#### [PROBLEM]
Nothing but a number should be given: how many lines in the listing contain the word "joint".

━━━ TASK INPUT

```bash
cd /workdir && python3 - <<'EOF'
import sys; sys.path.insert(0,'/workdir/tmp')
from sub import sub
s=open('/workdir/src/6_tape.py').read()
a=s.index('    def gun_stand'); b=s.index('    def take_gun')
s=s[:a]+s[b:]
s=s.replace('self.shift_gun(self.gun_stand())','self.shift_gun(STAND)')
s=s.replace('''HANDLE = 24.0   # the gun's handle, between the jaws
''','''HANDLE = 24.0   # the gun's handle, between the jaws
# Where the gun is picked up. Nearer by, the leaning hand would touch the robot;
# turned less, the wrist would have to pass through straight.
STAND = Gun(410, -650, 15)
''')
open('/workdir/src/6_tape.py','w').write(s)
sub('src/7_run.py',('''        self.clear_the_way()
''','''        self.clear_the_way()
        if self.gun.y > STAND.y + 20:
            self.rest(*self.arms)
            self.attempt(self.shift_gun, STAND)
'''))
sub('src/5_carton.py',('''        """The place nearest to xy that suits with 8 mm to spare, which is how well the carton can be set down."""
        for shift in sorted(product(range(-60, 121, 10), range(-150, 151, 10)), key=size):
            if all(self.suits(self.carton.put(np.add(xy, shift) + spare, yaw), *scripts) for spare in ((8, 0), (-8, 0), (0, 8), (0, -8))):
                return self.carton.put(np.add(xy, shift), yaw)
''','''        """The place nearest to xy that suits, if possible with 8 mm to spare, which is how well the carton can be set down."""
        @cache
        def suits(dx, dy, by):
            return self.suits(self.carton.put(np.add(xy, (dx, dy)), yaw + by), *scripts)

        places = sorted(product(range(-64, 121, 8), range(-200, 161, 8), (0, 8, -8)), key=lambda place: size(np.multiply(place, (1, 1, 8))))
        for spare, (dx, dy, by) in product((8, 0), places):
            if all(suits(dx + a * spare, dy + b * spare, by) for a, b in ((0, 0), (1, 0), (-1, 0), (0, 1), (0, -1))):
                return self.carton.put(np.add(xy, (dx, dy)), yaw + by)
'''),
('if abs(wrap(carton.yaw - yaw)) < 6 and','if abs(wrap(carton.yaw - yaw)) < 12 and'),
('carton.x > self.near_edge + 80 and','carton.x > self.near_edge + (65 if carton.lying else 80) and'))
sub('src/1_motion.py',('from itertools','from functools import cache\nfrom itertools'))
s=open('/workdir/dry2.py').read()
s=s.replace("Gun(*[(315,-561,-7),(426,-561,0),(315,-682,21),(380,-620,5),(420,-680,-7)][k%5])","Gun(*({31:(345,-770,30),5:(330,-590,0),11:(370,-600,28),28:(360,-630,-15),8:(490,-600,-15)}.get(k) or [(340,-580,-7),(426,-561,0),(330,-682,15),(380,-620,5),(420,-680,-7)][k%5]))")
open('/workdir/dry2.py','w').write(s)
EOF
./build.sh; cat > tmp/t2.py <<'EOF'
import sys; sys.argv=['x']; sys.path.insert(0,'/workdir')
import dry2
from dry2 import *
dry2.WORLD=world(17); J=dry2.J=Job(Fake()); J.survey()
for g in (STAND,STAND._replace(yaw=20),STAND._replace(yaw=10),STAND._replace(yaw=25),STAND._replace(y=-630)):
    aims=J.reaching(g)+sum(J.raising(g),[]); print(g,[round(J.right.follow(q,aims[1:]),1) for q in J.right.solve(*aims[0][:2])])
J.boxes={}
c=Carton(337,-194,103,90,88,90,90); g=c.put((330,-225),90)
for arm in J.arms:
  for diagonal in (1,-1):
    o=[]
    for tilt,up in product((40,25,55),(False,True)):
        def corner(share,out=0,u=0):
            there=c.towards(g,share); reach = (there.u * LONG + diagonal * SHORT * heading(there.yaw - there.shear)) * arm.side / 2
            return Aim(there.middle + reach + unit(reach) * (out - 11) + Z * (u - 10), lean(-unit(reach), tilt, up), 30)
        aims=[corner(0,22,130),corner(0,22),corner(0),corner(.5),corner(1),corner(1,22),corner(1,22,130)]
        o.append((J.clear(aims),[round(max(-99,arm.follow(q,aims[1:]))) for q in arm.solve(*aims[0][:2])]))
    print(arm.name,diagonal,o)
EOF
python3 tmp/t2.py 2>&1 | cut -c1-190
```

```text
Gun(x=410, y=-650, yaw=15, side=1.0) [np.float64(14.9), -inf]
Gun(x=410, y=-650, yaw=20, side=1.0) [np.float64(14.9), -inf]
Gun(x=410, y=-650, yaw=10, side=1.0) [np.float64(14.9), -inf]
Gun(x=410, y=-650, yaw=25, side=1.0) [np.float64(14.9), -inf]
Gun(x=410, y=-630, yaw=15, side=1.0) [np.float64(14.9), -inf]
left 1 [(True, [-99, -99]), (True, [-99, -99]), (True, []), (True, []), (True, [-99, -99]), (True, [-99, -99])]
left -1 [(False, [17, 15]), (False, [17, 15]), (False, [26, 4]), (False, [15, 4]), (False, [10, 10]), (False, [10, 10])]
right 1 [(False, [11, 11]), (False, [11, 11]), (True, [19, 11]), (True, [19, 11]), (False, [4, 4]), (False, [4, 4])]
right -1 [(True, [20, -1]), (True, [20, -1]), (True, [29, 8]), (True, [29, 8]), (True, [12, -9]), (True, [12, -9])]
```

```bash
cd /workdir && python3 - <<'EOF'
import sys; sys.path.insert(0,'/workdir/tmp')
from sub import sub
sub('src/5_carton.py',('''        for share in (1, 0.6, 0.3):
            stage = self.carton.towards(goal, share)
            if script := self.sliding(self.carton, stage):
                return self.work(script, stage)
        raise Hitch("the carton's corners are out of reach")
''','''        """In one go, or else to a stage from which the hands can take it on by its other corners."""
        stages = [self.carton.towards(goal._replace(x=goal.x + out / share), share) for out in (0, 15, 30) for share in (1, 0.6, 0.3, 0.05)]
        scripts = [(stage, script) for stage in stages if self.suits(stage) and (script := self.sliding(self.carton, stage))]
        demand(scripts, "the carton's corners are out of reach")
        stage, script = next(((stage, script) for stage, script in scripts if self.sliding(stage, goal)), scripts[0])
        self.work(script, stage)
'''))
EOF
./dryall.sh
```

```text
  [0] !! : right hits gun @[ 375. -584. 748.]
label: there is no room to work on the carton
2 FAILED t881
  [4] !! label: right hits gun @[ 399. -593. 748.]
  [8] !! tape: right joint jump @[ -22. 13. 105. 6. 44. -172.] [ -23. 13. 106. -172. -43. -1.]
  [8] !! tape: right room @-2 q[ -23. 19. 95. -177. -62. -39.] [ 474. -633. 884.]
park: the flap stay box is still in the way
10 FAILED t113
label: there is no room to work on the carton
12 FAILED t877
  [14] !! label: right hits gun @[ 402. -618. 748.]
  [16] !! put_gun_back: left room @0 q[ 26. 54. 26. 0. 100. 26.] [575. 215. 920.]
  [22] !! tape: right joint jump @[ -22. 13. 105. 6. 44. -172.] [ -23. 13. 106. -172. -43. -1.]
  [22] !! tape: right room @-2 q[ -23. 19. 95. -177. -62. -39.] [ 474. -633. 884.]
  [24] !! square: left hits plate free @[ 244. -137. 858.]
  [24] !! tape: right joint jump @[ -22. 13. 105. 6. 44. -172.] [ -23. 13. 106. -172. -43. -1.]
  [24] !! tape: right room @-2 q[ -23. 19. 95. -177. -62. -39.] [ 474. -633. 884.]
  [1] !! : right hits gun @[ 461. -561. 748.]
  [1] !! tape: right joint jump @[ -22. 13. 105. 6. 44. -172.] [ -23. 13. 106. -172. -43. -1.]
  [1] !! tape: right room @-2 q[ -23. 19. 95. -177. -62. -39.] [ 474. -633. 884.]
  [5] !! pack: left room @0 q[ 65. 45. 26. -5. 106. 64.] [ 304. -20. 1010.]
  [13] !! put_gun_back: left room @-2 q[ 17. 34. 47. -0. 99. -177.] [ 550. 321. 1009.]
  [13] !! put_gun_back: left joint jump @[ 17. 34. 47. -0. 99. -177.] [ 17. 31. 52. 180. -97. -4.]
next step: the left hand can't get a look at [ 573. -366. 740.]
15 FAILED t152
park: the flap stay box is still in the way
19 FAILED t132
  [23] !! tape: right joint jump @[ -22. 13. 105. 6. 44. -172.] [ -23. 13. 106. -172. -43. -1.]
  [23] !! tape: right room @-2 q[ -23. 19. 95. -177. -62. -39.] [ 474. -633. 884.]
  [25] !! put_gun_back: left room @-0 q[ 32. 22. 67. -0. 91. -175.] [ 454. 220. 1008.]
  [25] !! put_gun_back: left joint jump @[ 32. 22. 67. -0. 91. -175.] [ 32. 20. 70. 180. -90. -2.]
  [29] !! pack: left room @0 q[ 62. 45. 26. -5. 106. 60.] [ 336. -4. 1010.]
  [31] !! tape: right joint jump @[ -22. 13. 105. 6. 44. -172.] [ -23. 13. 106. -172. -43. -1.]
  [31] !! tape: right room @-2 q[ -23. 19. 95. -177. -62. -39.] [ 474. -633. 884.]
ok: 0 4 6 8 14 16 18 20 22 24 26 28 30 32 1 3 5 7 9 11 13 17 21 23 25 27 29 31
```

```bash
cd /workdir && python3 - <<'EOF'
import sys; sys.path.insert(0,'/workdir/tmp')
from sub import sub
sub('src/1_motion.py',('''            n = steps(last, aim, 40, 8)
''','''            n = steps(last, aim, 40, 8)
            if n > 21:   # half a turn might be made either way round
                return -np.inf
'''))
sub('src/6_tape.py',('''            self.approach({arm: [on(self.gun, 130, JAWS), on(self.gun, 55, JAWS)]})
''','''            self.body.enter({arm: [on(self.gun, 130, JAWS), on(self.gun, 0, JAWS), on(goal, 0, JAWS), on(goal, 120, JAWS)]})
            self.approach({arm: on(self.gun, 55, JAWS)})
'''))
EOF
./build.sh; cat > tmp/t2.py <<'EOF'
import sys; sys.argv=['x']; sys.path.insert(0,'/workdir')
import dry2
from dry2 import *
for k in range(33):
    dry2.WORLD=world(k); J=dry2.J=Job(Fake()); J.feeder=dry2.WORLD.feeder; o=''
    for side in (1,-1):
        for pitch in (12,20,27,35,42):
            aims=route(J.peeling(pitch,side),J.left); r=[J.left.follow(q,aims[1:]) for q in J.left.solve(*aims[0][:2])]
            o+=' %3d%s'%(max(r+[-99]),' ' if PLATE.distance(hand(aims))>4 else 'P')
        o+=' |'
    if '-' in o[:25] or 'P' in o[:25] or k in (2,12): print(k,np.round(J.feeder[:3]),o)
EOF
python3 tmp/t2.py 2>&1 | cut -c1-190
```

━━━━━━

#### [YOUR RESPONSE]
8